Borne joined a horse-theft ring, fighting his way to the top of it and then becoming a criminal legend in that dirty trade. Dutch Henry and his gang spent years stealing horses and government mules in Kansas, eastern Colorado, New Mexico and Texas.
The man became so synonymous with horse-stealing that a “Dutch Henry” came to mean a stolen horse in old west slang. Borne never shied away from violence and he acquired quite a reputation in the years ahead.
In 1877 the one and only Charles Goodnight of Goodnight-Loving Trail fame, arranged a sit-down with Dutch Henry near Goodnight’s JA Ranch and Fort Elliott on Commission Creek. Charles had several of his ranch hands with him while the criminal chief showed up with 18 members of his gang.

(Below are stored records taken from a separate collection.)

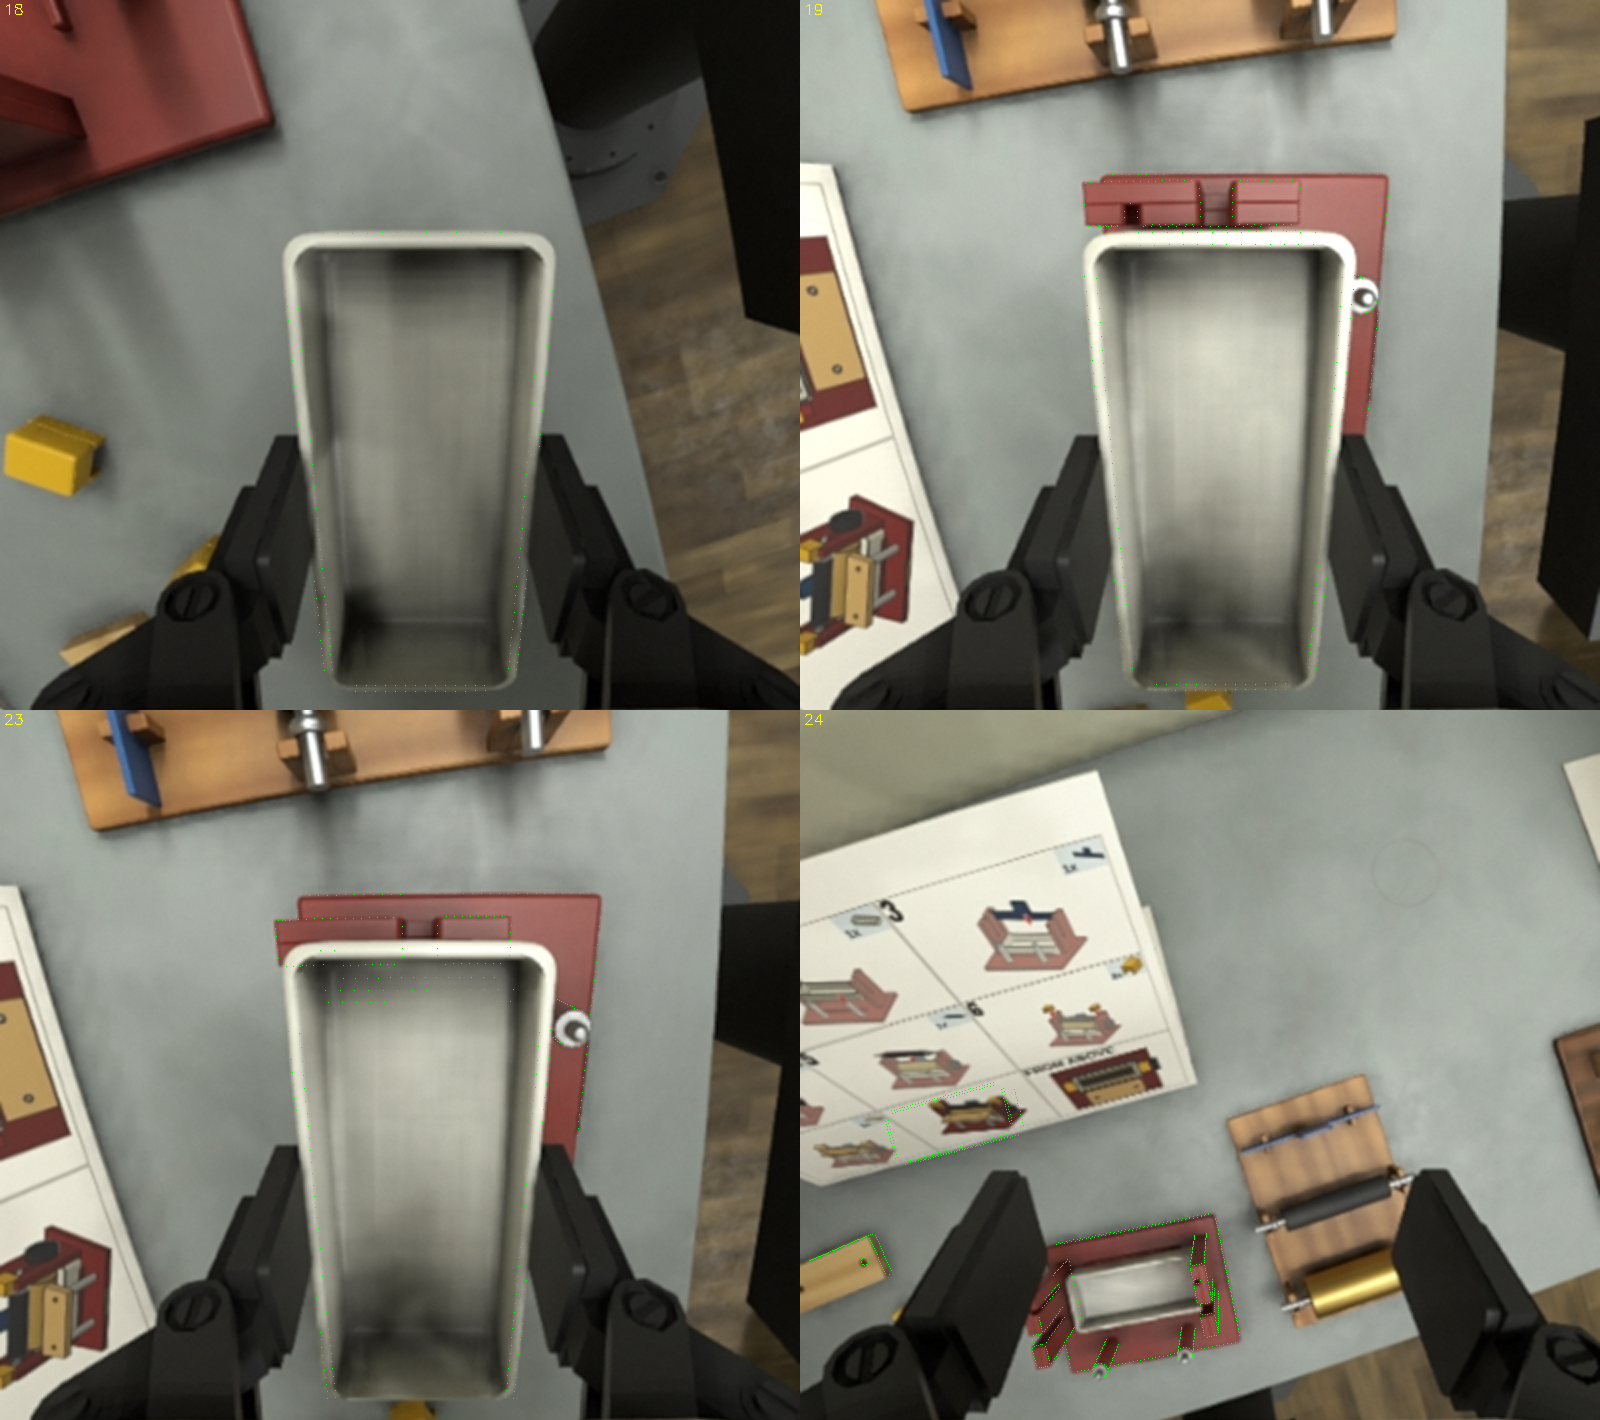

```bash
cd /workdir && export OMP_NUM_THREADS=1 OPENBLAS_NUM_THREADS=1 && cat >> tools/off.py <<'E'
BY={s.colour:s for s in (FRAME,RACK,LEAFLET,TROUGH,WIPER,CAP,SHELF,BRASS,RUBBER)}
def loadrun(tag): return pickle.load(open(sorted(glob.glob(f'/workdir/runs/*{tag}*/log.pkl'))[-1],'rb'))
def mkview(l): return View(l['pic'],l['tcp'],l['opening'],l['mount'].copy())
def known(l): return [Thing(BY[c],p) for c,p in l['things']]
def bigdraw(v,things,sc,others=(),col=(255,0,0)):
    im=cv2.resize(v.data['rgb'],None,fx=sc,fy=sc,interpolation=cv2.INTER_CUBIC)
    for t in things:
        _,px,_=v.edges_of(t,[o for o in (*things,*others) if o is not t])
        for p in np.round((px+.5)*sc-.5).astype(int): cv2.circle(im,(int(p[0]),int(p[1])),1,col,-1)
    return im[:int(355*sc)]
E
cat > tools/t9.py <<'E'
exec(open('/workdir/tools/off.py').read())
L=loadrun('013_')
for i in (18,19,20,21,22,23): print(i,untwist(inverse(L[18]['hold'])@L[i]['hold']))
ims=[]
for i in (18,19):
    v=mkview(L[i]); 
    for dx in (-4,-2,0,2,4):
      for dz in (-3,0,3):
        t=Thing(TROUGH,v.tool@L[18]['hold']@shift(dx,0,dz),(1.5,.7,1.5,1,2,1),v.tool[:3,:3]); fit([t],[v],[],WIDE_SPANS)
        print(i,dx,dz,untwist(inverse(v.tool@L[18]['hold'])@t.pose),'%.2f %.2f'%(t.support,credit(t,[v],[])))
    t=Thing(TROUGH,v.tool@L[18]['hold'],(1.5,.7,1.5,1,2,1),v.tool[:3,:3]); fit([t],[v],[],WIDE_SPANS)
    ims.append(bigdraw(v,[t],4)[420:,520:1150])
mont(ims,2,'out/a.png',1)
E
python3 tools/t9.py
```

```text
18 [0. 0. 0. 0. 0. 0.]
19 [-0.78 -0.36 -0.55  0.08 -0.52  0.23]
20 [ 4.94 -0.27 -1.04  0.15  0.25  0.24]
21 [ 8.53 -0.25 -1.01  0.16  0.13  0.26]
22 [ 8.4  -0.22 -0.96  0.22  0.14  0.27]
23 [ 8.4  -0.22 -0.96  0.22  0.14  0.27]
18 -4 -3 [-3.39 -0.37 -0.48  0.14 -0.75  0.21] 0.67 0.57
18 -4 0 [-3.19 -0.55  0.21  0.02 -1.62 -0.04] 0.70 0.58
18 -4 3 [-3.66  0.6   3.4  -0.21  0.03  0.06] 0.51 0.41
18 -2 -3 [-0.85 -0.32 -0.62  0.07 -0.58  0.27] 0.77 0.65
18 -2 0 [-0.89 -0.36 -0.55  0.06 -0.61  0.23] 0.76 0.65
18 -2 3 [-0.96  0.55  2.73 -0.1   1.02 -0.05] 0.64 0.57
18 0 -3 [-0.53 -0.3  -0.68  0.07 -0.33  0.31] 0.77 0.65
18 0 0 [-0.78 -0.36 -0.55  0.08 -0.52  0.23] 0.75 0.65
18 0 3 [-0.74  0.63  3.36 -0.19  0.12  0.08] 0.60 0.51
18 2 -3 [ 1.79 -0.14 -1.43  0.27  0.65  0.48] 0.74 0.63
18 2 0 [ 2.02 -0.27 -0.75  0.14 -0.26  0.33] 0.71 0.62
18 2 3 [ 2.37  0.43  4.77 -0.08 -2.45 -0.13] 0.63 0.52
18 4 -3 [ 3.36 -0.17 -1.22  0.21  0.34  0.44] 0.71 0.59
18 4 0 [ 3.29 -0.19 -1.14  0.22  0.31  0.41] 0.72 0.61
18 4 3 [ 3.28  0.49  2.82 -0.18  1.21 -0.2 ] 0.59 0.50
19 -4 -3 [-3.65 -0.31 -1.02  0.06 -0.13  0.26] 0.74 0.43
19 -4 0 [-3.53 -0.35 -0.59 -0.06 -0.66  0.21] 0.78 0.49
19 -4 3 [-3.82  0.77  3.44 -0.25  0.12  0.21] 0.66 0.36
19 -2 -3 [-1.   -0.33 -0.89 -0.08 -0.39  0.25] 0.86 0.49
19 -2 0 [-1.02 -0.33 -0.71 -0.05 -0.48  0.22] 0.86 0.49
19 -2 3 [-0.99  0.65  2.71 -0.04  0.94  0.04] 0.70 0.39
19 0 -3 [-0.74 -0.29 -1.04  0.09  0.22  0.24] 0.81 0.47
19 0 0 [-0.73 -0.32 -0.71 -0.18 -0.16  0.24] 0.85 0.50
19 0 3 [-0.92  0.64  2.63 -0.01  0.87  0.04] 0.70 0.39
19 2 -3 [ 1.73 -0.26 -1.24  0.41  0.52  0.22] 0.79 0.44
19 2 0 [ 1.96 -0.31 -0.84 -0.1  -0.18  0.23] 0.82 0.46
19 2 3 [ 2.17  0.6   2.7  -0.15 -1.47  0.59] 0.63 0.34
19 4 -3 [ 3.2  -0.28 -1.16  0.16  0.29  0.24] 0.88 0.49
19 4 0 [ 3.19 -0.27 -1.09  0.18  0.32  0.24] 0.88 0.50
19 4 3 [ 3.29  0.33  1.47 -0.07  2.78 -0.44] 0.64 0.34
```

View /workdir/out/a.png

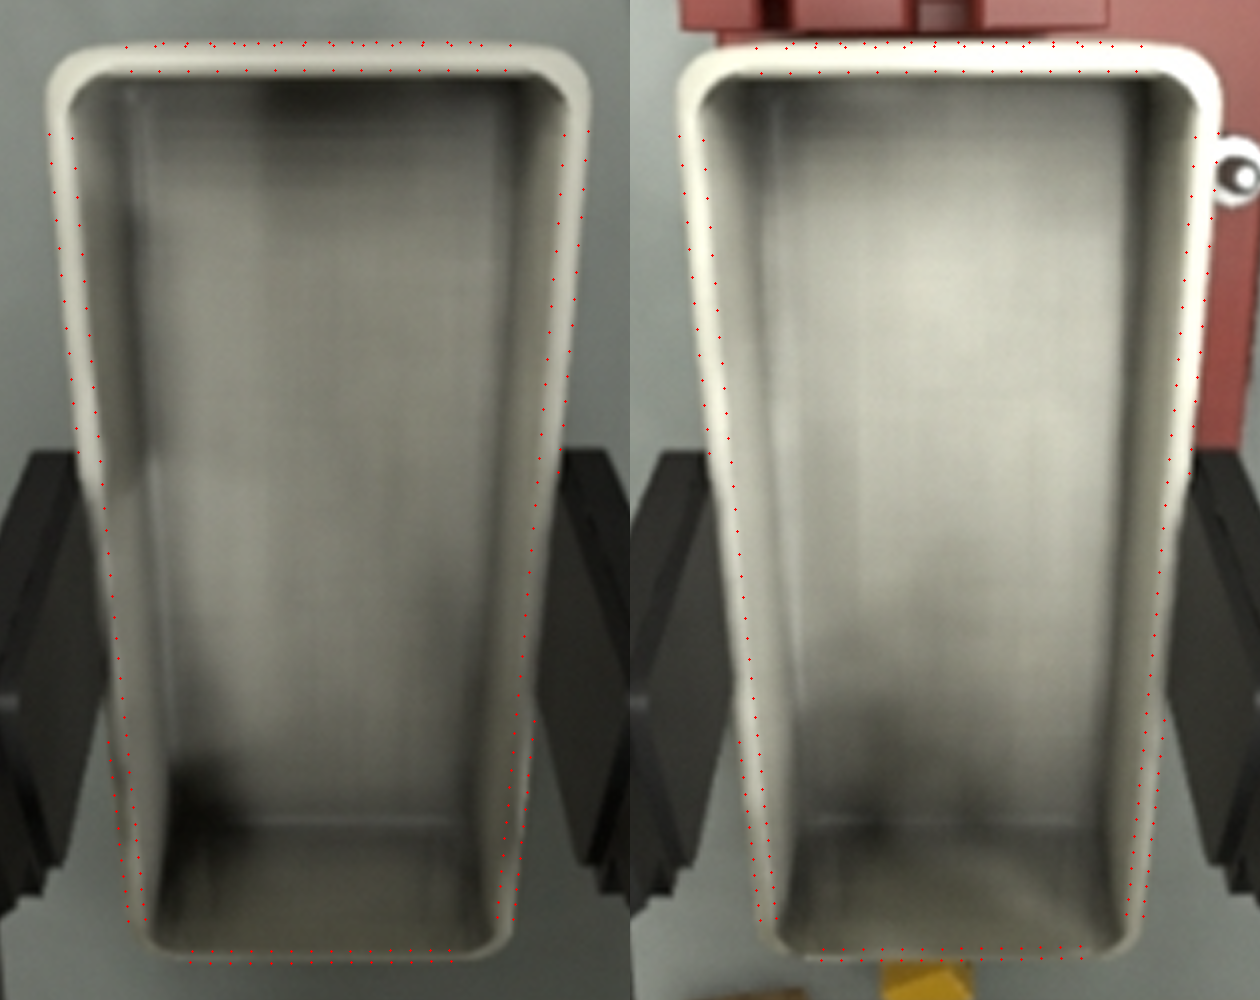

Goodnight and Borne hammered out a truce under which Charles and his employees would stop engaging in firefights with Dutch Henry and his men in exchange for the outlaw never again raiding below the south fork of the Red River, which was the northern boundary of Goodnight’s ranch. The two storied figures drank on it and neither one ever broke the agreement.
Our criminal continued leading his organization in spectacular horse and mule thefts and efforts to bring him in escalated. In December of 1878 Dutch Henry was grabbed for mule theft in Trinidad, Colorado by Las Animas County Sheriff R.W. Wootton.
Borne was imprisoned in Bent County but Bat Masterson showed up with a heavier warrant against Dutch Henry for grand larceny in Kansas. Henry’s former ally at Adobe Walls was firmly on the opposite side of him now and took the outlaw to Dodge City.
Astonishingly, Borne was found not guilty in January of 1879 and followed in the path of several present and former Dodge City criminals by moving to infamous Las Vegas, New Mexico. Dutch Henry and his horse-theft network attached themselves to Las Vegas’ notorious Dodge City Gang, along with the likes of Mysterious Dave Mather, Hoodoo Brown and California Jim.
When vigilantes ultimately caused the collapse of that criminal ring by late 1880, Henry went back to running his outfit independently. Unexpectedly, the law finally caught up with him in the form of the old warrant over his Fort Smith mule theft conviction of long ago.
By 1888 Borne had served his sentence and was prospecting in Summitville, Colorado and in 1892 struck gold and founded the successful Happy Thought Mine in famous Creede, Colorado. At some point during the 1890s Dutch Henry bought 160 acres of land 20 miles outside of Pagosa Springs, Colorado. The land was later known as Born’s/ Borne’s Lake. Our man ran a trout hatchery there.
His criminal past falling ever further behind him, Henry married Ida Dillabaugh in July of 1900 and the couple raised 4 children. Unlike many other old west legends on both sides of the law, Dutch Henry did not trade on his former notoriety in his old age. He even refused to do interviews with newspapers and never discussed going straight beyond his famous statement “I had all of the killing that I wanted.”
He did, however, graciously visit with legendary old west lawman Bill Tilghman when the man dropped by to visit with his fellow western icon.
Henry Borne died of pneumonia on January 10th, 1921 and was buried in Pagosa Springs, CO.
Fantastic post! I never knew about this man.
Thanks! I’m always glad to spread the word!